Original sim: no disparate de se achar original ao repetir as balelas do costume.
Eu quase que assinaria por baixo deste artigo, a duas mãos. Mas assino com uma porque a outra me diz que, apesar de se dever reavivar o sistema 'dual', ele teria que dar satisfação às actuais necessidades e não às 'daquele' tempo. Mas isso são preciosismos, no essencial concordo, e acabo mesmo por assinar a duas mãos.

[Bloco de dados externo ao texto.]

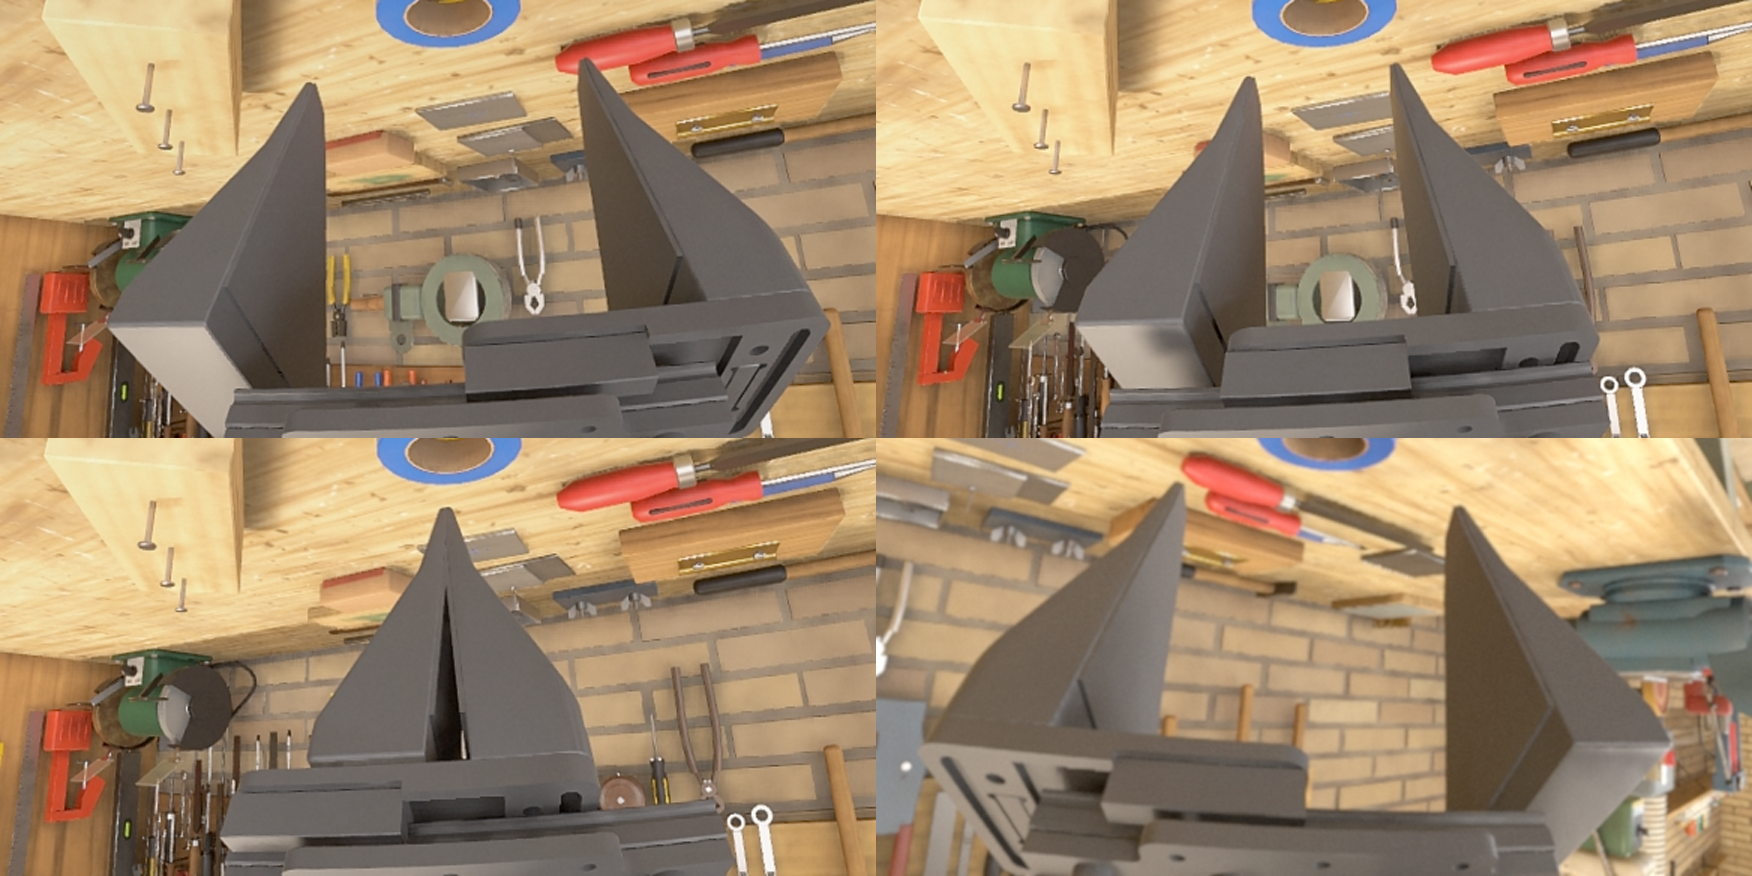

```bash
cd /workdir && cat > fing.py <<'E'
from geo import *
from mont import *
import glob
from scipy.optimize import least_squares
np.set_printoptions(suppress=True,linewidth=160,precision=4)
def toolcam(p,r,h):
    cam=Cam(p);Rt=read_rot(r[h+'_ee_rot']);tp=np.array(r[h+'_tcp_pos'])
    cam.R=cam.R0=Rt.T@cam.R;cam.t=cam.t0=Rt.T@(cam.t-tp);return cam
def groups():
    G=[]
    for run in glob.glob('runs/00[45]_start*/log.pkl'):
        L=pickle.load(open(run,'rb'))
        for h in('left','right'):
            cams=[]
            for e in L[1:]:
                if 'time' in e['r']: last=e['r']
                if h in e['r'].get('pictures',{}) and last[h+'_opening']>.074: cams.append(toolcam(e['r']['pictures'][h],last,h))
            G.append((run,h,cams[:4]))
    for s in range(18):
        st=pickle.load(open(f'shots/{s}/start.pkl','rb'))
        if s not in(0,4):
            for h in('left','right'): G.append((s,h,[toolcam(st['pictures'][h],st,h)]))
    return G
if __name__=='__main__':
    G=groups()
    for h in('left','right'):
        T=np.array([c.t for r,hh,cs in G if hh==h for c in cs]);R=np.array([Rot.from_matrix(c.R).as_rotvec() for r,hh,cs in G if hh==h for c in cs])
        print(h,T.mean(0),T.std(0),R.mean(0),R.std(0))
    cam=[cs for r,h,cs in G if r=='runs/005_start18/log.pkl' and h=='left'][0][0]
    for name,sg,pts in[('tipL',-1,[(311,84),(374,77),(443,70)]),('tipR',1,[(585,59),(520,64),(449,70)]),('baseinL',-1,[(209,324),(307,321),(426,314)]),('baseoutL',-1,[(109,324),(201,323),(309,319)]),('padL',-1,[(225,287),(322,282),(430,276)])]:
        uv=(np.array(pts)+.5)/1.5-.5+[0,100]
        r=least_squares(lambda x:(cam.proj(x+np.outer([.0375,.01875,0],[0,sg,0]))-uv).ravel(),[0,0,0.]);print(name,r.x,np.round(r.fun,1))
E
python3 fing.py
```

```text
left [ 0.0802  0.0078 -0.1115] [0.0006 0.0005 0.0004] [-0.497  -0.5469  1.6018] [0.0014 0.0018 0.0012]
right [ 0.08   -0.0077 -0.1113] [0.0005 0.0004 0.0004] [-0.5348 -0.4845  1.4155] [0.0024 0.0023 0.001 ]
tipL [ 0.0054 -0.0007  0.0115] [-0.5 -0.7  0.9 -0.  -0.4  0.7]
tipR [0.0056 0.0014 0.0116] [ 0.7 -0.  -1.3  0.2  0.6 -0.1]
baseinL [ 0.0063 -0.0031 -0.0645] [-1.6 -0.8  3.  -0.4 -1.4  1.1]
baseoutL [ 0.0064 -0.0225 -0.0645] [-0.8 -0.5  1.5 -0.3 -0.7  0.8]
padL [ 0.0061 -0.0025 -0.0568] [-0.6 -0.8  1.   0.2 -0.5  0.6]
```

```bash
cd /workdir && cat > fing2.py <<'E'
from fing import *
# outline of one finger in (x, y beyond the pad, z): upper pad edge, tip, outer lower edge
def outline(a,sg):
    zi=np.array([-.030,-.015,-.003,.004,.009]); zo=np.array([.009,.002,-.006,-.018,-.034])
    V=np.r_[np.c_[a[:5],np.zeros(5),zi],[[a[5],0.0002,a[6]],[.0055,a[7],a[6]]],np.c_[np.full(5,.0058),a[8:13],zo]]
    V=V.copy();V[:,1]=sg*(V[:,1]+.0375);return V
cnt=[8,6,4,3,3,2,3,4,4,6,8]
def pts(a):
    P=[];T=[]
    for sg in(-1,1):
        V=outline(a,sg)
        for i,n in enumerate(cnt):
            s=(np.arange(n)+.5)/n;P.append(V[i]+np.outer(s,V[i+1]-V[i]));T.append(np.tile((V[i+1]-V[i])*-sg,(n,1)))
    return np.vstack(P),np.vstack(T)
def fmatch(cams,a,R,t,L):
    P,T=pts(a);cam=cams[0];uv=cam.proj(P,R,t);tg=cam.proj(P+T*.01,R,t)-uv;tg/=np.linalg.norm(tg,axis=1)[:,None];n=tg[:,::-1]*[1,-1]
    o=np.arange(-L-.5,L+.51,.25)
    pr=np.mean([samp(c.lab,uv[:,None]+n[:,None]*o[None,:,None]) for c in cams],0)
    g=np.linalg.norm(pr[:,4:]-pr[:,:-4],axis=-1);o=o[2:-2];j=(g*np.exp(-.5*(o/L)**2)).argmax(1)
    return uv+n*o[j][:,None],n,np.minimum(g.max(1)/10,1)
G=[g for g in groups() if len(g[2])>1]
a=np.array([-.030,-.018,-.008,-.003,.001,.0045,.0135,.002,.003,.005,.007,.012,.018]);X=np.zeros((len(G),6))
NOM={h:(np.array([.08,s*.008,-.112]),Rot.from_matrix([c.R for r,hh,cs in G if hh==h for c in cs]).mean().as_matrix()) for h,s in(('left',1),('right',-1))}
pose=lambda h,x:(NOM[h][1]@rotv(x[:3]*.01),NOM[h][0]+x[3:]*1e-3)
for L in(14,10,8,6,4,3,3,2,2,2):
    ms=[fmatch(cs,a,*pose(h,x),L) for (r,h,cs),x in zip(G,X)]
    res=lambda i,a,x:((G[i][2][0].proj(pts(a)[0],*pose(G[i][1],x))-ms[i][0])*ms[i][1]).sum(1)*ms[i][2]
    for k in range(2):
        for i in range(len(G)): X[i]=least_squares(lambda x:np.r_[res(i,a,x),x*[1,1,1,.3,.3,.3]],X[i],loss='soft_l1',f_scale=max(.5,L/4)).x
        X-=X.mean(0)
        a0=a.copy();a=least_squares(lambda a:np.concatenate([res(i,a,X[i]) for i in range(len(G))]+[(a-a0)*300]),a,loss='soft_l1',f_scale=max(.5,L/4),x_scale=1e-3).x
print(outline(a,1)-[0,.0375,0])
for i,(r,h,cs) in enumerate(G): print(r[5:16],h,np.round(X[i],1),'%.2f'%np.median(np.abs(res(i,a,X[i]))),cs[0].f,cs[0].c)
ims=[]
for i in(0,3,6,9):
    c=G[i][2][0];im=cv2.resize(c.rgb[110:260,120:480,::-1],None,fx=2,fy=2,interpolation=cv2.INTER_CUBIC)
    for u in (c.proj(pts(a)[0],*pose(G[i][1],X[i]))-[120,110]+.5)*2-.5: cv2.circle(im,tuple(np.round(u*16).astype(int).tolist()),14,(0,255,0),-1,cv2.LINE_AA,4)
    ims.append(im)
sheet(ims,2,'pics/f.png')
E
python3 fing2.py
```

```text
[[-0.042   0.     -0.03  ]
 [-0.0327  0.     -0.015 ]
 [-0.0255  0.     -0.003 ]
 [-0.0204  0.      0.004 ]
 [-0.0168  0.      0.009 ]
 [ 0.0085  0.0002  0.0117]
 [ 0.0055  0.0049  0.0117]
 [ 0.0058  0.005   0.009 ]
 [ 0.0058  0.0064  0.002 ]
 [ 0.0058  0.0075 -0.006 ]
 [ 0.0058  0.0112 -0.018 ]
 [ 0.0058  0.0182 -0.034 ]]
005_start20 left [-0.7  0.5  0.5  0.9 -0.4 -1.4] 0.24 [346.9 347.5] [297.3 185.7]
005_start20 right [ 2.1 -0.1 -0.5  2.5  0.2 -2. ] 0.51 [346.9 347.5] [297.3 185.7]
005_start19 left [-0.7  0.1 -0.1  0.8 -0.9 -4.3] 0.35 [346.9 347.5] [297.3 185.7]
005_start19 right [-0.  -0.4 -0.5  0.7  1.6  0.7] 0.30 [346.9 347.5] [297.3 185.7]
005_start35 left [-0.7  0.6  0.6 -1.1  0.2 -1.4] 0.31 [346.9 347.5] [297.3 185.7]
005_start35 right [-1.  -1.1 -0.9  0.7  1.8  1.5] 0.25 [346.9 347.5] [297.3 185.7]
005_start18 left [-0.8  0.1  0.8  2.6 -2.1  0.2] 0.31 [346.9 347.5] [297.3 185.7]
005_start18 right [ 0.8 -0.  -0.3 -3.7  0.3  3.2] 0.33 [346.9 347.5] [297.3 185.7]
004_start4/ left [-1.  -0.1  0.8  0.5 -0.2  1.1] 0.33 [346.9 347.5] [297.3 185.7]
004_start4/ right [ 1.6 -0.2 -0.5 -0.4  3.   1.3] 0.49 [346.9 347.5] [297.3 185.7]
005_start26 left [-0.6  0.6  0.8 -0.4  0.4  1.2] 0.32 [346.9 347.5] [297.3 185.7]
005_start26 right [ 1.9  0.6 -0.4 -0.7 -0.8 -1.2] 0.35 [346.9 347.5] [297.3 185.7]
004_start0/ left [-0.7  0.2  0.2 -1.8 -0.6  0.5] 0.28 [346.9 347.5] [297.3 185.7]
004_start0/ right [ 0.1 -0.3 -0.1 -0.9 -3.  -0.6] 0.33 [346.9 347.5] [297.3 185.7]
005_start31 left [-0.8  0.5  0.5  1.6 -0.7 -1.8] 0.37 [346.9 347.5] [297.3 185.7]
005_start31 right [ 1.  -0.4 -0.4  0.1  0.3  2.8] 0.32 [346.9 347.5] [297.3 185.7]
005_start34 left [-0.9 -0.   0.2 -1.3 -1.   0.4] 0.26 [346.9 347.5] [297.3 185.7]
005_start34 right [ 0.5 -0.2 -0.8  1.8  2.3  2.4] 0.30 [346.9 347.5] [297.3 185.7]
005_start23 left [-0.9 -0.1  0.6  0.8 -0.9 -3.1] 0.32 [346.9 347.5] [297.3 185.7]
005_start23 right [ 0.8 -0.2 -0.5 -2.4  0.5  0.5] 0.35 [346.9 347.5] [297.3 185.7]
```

Sabemos que a situação descrita é real. Não vou deixar de concordar só porque quem o diz pertence aos quadros do PSD : o nosso sistema precisa de ser profundamente revisto. Precisa de alternativas SÉRIAS no ensino médio e profissional. A boa intenção com que unificámos o ensino resultou mal. Temos que admiti-lo se quisermos ser realistas, e temos que ser realistas se queremos mudar as coisas para melhor, dando mais oportunidades REAIS a todos. O que existe é verdadeiramente elitista porque só dá hipótese de uma vida decente a muito poucos. Essa é que é a verdade. Achar que todos têm que ser licenciados para serem VALORIZADOS acaba por ser terrivelmente elitista, embora não o queira! E vemos no que dá: uns quantos (poucos) vivem da sua licenciatura, e outros (muitos) vivem de sub-empregos onde as suas habilitações não são nem reconhecidas nem pagas! Vamos ignorar isto e continuar a alimentar este incrível espírito de que é preciso ser licenciado para ter um lugar ao sol da democracia?! Vamos continuar a ignorar que existem trabalhos bem remunerados e prestigiados cuja formação não passa pela Universidade? Vamos continuar a mentir aos mais novos convencendo-os de que "tirando um curso" a vida deles vai ser óptima?!
Parece-me insustentável e contraditório!